Hill hopes to encourage Canadians to acknowledge their historical culpability.

“Americans don’t shy away from their slave history, but we do in Canada. I think we have a tendency to bury our heads in the sand about who we are and where we’ve been. This is one of the reasons why I wrote The book of Negroes, to shatter that and bring to light another story.”

That 2007 novel was a runaway critical success, winning the Commonwealth Prize for Best Book and landing him a private audience with Queen Elizabeth II. These achievements vaulted the former Globe and Mail journalist into the international spotlight.

The Book of Negroes is based on the life journey of 11-year-old Aminata Diallo, who was abducted from her village in West Africa and enslaved in South Carolina. Years later she forged her way to freedom by serving with the British in the Revolutionary War.

The narrative sweeps her from Halifax to the jungles of Sierre Leone and finally to freedom in England.

Recently it was announced that CBC will develop The Book of Negroes into a six-part miniseries starring Louis Gosset Jr. and Cuba Gooding Jr.

“It was a huge departure,” Hill said of the adaptation process. “Half the reason you write novels is so you don’t have to collaborate with other people. You can sit in your pyjamas and work alone at home. It was rare for me to work in that medium because suddenly I was working in a group of people and not making all the calls.
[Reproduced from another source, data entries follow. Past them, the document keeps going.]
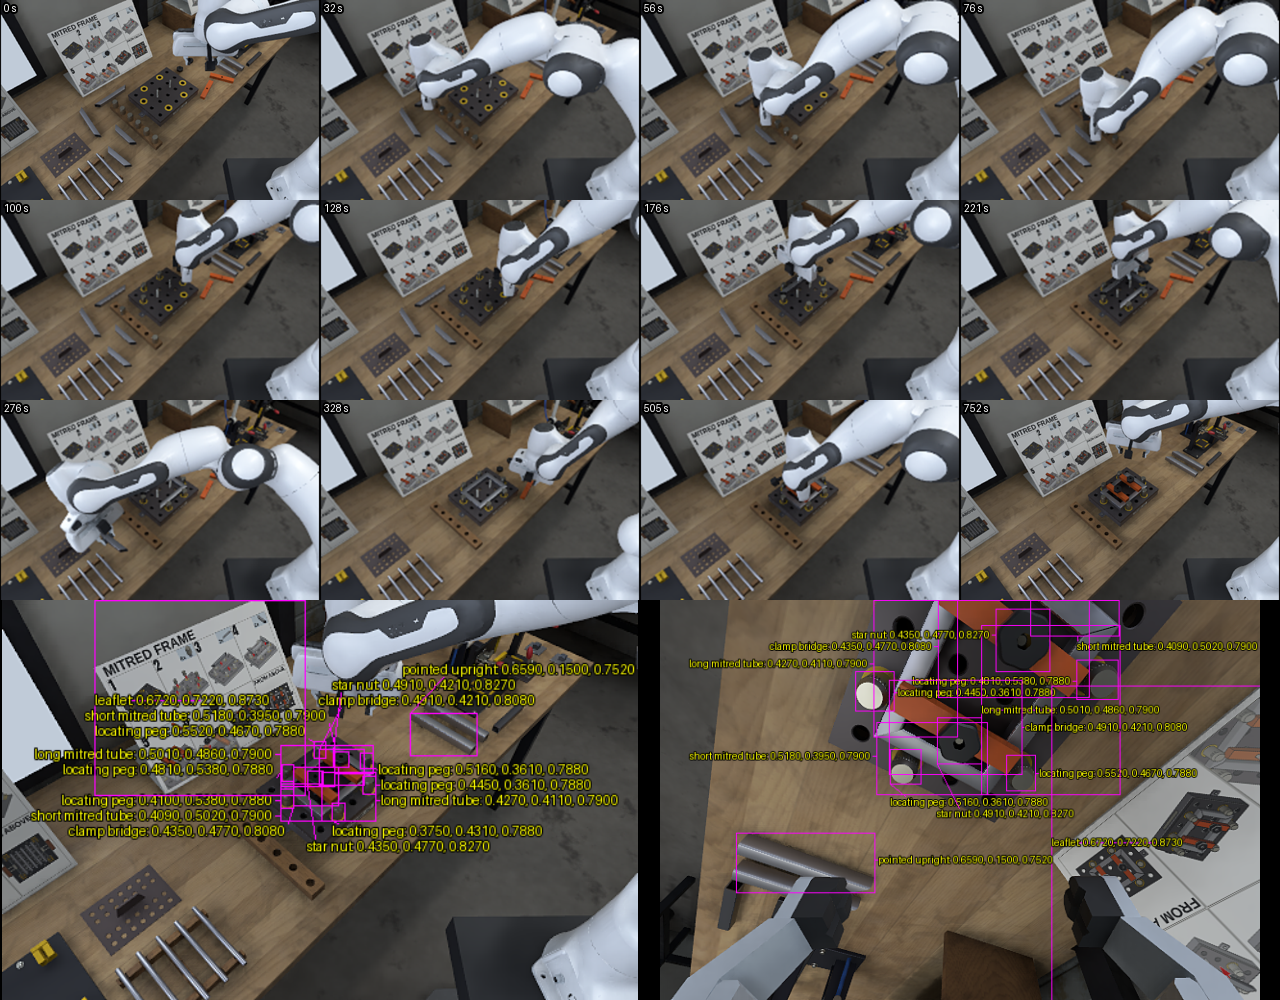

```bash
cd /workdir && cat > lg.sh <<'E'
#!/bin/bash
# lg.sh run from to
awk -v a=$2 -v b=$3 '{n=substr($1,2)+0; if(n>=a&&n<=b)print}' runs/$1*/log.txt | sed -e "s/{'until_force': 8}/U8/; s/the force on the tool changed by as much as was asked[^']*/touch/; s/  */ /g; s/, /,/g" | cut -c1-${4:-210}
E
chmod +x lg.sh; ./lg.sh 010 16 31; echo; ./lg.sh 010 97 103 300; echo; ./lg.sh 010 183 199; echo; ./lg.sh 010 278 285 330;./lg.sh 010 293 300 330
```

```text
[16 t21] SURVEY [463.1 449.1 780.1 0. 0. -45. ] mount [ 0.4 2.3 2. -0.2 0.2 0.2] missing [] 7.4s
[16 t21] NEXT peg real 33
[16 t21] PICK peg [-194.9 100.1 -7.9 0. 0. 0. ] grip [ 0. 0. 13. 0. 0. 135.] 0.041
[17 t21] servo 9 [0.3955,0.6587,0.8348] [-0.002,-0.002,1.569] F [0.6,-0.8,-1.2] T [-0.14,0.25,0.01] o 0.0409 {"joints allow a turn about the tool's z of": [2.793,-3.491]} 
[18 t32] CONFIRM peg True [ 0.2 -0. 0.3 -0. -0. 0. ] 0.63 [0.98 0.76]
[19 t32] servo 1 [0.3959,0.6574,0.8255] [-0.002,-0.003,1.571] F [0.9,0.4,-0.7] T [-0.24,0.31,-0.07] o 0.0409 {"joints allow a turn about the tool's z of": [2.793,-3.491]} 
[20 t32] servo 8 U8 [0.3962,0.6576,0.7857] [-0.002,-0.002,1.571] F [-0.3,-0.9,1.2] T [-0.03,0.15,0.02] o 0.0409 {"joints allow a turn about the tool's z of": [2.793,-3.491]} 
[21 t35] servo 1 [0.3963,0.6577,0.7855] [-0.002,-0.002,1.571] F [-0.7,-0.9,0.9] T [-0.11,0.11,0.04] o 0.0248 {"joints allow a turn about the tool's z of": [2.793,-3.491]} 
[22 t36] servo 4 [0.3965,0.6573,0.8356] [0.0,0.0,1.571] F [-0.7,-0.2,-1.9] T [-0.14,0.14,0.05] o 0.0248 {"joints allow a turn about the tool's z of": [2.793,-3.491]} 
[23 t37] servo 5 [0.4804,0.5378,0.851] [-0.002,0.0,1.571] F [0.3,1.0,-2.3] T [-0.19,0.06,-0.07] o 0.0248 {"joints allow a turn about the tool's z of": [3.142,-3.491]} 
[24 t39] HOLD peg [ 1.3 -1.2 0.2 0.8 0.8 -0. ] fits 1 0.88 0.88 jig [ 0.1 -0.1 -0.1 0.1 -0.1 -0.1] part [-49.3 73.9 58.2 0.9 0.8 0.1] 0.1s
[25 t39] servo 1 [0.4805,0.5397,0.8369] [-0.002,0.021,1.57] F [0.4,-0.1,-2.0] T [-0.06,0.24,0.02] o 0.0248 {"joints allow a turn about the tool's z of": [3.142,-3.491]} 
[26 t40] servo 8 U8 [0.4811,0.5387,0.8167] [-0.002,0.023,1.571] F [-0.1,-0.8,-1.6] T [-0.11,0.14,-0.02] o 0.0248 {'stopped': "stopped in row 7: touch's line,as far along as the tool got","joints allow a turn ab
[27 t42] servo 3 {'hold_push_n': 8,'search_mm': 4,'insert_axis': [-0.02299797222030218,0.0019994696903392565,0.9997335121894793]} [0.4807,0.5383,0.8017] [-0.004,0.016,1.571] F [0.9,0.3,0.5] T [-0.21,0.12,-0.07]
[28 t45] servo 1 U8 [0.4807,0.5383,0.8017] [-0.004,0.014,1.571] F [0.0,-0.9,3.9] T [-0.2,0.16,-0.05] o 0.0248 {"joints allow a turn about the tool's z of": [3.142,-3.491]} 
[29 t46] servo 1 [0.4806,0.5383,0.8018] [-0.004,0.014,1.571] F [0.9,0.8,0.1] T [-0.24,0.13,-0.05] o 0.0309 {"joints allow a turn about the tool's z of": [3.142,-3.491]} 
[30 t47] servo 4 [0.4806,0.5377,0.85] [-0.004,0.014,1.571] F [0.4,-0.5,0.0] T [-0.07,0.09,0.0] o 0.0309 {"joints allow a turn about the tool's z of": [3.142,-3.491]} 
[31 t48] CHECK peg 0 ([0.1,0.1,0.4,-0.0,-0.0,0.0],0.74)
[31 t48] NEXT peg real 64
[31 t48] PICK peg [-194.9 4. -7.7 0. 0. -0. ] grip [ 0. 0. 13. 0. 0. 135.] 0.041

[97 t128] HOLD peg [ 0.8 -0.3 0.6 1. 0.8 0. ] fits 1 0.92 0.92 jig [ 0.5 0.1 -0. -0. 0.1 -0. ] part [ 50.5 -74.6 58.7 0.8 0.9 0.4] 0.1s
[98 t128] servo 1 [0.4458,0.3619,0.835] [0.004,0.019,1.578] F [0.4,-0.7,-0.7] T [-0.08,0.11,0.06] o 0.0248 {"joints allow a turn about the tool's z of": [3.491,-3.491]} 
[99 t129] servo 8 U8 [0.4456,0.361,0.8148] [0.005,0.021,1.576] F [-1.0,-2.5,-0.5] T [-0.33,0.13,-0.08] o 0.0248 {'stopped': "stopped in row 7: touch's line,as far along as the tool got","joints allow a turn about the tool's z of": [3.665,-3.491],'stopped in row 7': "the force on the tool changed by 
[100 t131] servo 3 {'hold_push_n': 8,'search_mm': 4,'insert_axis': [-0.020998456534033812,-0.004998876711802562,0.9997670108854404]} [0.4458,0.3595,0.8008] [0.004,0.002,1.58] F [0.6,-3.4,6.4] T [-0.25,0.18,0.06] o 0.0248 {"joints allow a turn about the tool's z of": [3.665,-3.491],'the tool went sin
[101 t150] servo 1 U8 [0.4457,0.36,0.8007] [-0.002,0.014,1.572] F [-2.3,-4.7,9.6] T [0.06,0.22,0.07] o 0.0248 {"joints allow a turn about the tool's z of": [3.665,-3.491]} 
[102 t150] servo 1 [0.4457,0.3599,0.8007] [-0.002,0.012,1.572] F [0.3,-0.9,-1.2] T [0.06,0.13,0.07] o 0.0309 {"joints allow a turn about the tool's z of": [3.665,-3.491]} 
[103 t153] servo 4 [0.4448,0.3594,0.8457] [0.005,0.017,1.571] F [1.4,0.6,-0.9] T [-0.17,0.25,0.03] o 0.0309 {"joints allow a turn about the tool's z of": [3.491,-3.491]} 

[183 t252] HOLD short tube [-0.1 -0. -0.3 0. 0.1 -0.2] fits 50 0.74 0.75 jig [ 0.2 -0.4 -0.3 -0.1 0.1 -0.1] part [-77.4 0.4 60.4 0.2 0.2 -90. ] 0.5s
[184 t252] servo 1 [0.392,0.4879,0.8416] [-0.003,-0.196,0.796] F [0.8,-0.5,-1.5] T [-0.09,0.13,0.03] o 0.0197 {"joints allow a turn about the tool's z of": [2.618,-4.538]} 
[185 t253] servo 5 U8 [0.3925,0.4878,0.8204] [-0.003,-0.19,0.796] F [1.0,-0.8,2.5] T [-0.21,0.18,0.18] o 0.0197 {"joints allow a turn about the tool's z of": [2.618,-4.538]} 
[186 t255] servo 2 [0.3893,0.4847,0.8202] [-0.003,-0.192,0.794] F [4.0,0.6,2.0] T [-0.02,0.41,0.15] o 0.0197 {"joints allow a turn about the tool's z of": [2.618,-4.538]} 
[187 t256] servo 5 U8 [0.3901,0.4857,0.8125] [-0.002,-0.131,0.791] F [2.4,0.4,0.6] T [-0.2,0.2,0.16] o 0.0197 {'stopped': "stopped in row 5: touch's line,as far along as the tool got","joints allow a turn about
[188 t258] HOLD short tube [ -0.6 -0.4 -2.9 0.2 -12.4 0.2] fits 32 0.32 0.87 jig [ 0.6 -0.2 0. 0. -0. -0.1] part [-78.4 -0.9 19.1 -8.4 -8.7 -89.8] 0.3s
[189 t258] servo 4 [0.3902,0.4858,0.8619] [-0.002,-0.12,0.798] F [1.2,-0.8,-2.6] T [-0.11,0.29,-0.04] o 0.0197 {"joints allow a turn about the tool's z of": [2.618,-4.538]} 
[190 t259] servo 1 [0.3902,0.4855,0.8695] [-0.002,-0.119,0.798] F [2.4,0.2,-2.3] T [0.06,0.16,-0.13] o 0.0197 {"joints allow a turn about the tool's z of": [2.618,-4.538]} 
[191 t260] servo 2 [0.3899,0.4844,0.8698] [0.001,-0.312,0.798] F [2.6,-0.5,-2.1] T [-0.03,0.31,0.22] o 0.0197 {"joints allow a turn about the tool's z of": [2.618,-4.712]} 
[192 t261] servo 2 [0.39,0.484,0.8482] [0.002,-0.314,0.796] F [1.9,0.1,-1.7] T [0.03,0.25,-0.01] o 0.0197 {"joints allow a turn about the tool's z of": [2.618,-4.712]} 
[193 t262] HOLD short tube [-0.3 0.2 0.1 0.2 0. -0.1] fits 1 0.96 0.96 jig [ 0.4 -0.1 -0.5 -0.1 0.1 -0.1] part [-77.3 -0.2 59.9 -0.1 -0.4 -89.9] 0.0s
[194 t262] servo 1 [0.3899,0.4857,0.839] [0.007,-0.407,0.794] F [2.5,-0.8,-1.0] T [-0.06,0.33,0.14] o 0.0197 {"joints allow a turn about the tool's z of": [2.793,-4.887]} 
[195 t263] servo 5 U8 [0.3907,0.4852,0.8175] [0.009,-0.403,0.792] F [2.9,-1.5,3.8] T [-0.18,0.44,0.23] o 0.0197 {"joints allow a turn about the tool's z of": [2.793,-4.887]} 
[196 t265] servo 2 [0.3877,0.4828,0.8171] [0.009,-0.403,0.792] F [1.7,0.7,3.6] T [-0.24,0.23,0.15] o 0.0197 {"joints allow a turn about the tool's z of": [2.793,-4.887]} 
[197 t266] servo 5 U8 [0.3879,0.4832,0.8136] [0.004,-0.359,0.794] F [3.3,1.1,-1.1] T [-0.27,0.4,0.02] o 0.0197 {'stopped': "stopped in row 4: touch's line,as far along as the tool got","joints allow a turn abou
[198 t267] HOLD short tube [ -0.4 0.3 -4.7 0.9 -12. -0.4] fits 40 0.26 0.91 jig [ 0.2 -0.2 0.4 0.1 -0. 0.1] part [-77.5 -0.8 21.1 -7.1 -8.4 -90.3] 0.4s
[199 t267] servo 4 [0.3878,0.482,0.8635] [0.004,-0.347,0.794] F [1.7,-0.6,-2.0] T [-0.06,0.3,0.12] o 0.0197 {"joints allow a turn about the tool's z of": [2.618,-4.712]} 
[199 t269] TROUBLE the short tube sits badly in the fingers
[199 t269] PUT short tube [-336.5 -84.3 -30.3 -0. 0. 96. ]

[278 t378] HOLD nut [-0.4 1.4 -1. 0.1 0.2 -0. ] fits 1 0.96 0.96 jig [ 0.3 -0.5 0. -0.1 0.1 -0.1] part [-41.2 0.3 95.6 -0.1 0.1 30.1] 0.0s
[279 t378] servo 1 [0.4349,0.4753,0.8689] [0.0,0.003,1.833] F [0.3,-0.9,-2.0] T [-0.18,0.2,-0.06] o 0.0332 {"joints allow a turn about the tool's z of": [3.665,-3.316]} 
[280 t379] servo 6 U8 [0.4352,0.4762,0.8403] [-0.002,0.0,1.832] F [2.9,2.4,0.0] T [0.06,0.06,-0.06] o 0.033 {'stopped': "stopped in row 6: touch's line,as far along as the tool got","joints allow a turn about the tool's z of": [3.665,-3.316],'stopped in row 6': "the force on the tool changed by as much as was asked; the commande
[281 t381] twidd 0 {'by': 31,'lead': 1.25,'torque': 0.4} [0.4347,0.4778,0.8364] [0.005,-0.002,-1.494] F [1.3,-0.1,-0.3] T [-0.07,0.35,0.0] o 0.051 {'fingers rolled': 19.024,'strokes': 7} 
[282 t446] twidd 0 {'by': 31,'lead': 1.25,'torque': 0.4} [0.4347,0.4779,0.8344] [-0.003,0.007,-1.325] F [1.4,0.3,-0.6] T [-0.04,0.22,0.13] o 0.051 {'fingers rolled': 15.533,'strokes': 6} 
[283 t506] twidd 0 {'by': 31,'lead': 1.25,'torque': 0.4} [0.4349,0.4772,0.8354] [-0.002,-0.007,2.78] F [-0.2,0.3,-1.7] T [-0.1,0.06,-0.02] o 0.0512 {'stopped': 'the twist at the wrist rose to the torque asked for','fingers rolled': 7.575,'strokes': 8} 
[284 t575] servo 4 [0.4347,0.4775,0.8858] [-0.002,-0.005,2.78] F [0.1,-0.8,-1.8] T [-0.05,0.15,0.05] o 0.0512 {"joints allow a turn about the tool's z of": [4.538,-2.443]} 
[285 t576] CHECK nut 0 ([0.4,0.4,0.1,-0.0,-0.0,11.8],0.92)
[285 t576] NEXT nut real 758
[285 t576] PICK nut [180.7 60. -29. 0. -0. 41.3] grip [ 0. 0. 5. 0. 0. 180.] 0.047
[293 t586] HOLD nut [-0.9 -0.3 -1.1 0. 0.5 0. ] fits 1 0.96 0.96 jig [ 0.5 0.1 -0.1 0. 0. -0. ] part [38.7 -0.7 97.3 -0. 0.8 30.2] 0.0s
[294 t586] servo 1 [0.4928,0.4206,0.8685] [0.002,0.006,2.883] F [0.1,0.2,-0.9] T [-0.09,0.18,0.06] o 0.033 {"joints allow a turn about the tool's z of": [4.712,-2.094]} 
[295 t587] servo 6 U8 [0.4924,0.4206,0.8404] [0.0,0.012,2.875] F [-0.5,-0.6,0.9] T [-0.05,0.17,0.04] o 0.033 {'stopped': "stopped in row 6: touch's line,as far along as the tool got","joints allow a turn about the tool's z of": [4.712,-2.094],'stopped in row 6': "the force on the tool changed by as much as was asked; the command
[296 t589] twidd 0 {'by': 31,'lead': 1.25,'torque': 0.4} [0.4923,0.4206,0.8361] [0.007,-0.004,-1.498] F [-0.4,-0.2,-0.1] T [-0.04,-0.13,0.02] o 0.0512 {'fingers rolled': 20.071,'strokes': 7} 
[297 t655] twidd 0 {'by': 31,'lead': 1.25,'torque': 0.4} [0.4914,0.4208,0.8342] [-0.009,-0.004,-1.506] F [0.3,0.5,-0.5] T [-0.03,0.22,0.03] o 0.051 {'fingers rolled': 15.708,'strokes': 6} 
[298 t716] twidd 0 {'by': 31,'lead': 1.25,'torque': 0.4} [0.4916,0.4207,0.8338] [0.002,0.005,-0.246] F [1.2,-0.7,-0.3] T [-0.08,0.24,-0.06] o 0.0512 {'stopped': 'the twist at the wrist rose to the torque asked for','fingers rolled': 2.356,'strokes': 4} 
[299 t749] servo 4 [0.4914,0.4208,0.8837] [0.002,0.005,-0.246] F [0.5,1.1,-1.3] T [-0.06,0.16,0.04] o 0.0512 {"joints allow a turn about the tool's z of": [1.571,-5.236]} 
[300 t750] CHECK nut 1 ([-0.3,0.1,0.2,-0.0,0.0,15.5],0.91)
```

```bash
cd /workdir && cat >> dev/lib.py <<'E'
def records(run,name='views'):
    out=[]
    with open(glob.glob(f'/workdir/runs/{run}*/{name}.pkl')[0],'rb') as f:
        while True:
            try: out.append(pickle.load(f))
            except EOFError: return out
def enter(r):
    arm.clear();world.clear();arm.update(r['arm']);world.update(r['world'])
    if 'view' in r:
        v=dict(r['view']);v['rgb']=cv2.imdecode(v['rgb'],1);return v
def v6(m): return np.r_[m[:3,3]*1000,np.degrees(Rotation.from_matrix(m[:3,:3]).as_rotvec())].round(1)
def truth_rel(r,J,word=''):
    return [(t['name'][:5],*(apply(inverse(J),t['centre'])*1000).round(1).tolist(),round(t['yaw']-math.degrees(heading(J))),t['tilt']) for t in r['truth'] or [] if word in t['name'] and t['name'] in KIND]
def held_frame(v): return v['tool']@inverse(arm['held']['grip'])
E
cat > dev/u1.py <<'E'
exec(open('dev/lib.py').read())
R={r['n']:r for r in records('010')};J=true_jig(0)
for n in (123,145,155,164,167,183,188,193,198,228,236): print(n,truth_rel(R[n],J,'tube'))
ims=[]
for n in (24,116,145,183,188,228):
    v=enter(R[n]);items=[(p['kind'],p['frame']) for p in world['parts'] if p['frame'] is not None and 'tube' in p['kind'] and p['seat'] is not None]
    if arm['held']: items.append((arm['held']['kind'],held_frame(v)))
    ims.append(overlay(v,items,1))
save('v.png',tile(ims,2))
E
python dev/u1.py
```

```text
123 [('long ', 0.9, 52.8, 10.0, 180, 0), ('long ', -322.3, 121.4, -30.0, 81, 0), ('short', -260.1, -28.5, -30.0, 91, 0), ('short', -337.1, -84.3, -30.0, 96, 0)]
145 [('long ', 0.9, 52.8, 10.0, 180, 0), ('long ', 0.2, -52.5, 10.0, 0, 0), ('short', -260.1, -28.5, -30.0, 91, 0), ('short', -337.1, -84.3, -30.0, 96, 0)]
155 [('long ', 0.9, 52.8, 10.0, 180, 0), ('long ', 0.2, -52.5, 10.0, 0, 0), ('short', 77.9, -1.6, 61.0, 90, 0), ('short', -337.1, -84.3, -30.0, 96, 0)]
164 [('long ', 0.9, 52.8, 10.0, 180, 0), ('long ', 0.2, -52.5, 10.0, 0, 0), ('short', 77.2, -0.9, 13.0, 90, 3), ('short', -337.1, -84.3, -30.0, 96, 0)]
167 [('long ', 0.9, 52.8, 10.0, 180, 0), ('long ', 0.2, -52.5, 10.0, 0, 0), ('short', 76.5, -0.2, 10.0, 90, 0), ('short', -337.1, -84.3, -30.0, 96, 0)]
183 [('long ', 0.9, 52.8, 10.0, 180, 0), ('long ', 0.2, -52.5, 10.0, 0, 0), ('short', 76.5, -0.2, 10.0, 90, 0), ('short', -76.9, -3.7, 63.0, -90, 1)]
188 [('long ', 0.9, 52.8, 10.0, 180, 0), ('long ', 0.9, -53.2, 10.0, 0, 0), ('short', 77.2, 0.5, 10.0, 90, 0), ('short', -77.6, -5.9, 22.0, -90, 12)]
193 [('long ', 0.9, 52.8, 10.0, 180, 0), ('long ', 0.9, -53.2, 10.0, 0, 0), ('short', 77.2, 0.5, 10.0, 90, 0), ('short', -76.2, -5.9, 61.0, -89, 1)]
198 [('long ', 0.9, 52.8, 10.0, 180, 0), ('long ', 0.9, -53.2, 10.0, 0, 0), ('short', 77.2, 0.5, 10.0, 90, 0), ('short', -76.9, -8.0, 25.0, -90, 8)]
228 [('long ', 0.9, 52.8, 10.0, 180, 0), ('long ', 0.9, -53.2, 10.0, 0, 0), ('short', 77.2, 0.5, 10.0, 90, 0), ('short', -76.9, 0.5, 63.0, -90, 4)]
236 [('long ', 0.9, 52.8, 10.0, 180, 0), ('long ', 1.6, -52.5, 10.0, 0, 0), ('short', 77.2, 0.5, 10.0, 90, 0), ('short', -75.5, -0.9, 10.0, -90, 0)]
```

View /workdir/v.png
I quite enjoyed it.”

Hill attended the University of British Columbia and last visited Nelson in the 1970s, when he visited as a student. He said he’s thrilled to be bringing his talk to the Kootenays.

Tickets for the reading, put on by the Mir Centre for Peace, are $16 for adults and $13 for students and seniors. Tickets are available at Otter Books, Selkirk’s Castlegar bookstore or by calling 250-365-1281.